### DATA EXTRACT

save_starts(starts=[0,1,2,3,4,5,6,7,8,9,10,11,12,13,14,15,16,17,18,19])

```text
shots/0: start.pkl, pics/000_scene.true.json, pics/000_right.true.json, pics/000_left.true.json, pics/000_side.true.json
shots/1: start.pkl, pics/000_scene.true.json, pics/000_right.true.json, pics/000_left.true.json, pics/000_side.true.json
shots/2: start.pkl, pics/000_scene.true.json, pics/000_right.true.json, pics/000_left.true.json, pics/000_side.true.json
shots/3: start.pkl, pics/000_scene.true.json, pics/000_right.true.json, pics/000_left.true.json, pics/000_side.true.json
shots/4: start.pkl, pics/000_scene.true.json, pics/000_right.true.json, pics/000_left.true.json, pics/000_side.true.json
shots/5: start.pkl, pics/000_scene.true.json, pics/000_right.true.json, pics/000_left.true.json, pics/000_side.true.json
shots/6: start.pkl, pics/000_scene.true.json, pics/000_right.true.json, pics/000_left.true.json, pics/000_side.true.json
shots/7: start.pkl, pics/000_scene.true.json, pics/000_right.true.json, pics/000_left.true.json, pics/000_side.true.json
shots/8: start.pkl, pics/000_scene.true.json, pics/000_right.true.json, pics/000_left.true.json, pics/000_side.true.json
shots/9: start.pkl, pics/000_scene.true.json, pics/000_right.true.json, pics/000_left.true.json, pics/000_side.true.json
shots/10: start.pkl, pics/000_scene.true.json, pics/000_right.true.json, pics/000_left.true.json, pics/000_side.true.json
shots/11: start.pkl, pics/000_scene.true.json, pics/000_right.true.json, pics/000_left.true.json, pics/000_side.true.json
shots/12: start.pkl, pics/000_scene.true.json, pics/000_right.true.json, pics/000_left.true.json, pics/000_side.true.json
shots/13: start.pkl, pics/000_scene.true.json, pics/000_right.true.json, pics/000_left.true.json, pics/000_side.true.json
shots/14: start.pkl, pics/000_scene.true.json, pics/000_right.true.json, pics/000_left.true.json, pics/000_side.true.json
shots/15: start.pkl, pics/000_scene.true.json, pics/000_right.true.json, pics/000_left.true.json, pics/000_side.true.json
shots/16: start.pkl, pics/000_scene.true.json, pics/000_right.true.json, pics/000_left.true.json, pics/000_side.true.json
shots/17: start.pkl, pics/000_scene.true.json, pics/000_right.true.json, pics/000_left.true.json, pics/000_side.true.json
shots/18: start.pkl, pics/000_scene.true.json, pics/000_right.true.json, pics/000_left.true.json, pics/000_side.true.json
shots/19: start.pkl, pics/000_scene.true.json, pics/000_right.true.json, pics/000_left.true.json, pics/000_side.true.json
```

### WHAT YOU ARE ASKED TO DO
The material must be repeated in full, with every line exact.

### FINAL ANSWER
save_starts(starts=[0,1,2,3,4,5,6,7,8,9,10,11,12,13,14,15,16,17,18,19])

```text
shots/0: start.pkl, pics/000_scene.true.json, pics/000_right.true.json, pics/000_left.true.json, pics/000_side.true.json
shots/1: start.pkl, pics/000_scene.true.json, pics/000_right.true.json, pics/000_left.true.json, pics/000_side.true.json
shots/2: start.pkl, pics/000_scene.true.json, pics/000_right.true.json, pics/000_left.true.json, pics/000_side.true.json
shots/3: start.pkl, pics/000_scene.true.json, pics/000_right.true.json, pics/000_left.true.json, pics/000_side.true.json
shots/4: start.pkl, pics/000_scene.true.json, pics/000_right.true.json, pics/000_left.true.json, pics/000_side.true.json
shots/5: start.pkl, pics/000_scene.true.json, pics/000_right.true.json, pics/000_left.true.json, pics/000_side.true.json
shots/6: start.pkl, pics/000_scene.true.json, pics/000_right.true.json, pics/000_left.true.json, pics/000_side.true.json
shots/7: start.pkl, pics/000_scene.true.json, pics/000_right.true.json, pics/000_left.true.json, pics/000_side.true.json
shots/8: start.pkl, pics/000_scene.true.json, pics/000_right.true.json, pics/000_left.true.json, pics/000_side.true.json
shots/9: start.pkl, pics/000_scene.true.json, pics/000_right.true.json, pics/000_left.true.json, pics/000_side.true.json
shots/10: start.pkl, pics/000_scene.true.json, pics/000_right.true.json, pics/000_left.true.json, pics/000_side.true.json
shots/11: start.pkl, pics/000_scene.true.json, pics/000_right.true.json, pics/000_left.true.json, pics/000_side.true.json
shots/12: start.pkl, pics/000_scene.true.json, pics/000_right.true.json, pics/000_left.true.json, pics/000_side.true.json
shots/13: start.pkl, pics/000_scene.true.json, pics/000_right.true.json, pics/000_left.true.json, pics/000_side.true.json
shots/14: start.pkl, pics/000_scene.true.json, pics/000_right.true.json, pics/000_left.true.json, pics/000_side.true.json
shots/15: start.pkl, pics/000_scene.true.json, pics/000_right.true.json, pics/000_left.true.json, pics/000_side.true.json
shots/16: start.pkl, pics/000_scene.true.json, pics/000_right.true.json, pics/000_left.true.json, pics/000_side.true.json
shots/17: start.pkl, pics/000_scene.true.json, pics/000_right.true.json, pics/000_left.true.json, pics/000_side.true.json
shots/18: start.pkl, pics/000_scene.true.json, pics/000_right.true.json, pics/000_left.true.json, pics/000_side.true.json
shots/19: start.pkl, pics/000_scene.true.json, pics/000_right.true.json, pics/000_left.true.json, pics/000_side.true.json
```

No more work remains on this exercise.